Already on GitHub? Sign in to your account

New feature for the Message Generator #1059

Closed
lorbax opened this issue Jul 17, 2024 · 10 comments
Closed

New feature for the Message Generator #1059

lorbax opened this issue Jul 17, 2024 · 10 comments
Assignees

Comments

@lorbax
Copy link
Collaborator

lorbax commented Jul 17, 2024

In the Message Generator, an action is an operation that is performed against the tested software. An action sends a list of messages (that may be empty) and perform a list of checks (that may be empty) on the response message from the tested software. These checks are called action_results. One example of action result is MatchMessageType, which checks that the received message has a specific type. For example, if we are testing a certain upstream, a typical action sends a SetupConnection and checks that the response has the message type corresponding to SetupConnectionSuccess.
There are some cases in which the tested software can answer with two or more allowed messages; for example, after a NewExtendedMiningJob, a downstream can send either a SubmitSharesExtended or an Updatechannel. The reception of any of these messages fall within the correct behaviour of a SRI compliant software.
Nevertheless, there is no way right now to check this situation.
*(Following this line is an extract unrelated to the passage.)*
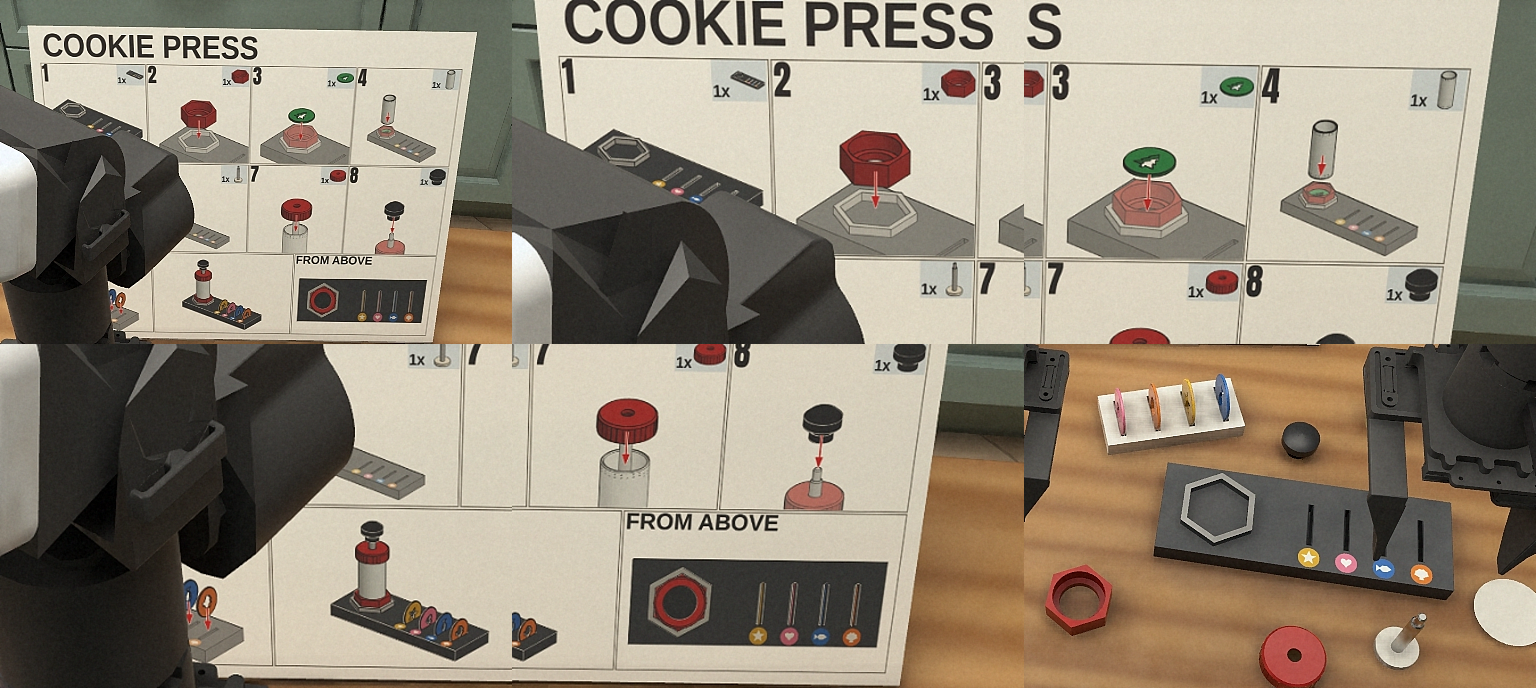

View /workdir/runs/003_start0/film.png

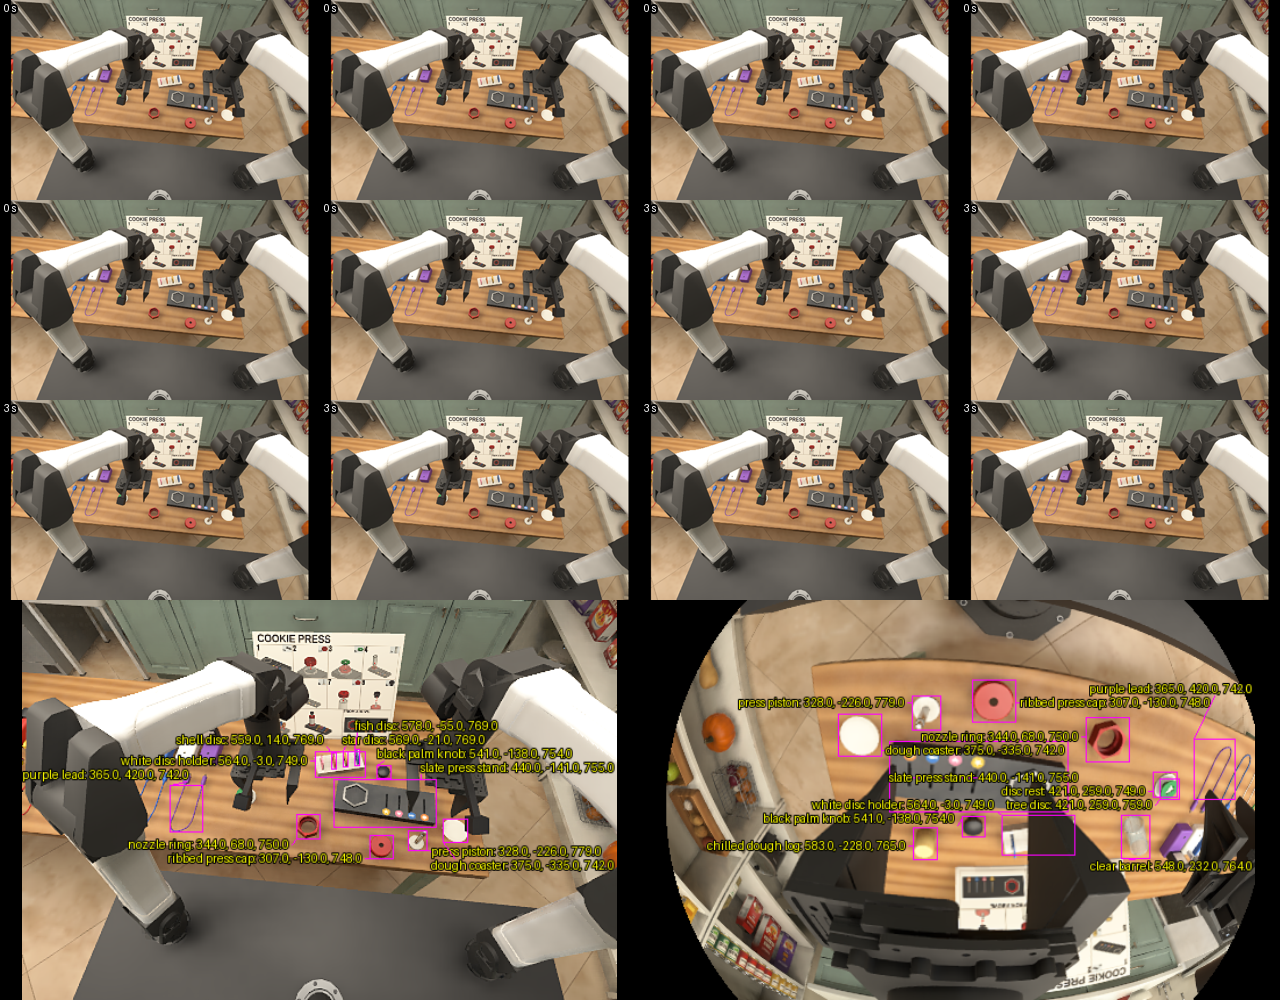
If we set an action that sends NewExtendedMiningJob and waits for an UpdateChannel the test will fail id receives a SubmitSharesExtended. Similarly, If we set an action that sends NewExtendedMiningJob and waits for an SubmitSharesExtended the test will fail id receives a UpdateChannel.
This issue presents itself in this during the checking of the result of this action.

It is needed a feature that signal that a result that checks a received message has to be performed either at the first message received, or at the first message received of a certain type (i.e. waits until the reception of a specific message, and exit with a success when this happens).

I am already working on this issue.

@GitGab19 GitGab19 assigned GitGab19 and lorbax and unassigned GitGab19 Jul 17, 2024
@GitGab19 GitGab19 added this to the 1.0.2 milestone Jul 17, 2024
@GitGab19 GitGab19 moved this from Todo 📝 to In Progress 🏗️ in SV2 Roadmap 🛣️ Jul 17, 2024
@GitGab19 GitGab19 linked a pull request Jul 19, 2024 that will close this issue
@plebhash
Copy link
Collaborator

this is great!

we get many MG CI false alarms from this missing feature, as it was already described here: #928 (comment)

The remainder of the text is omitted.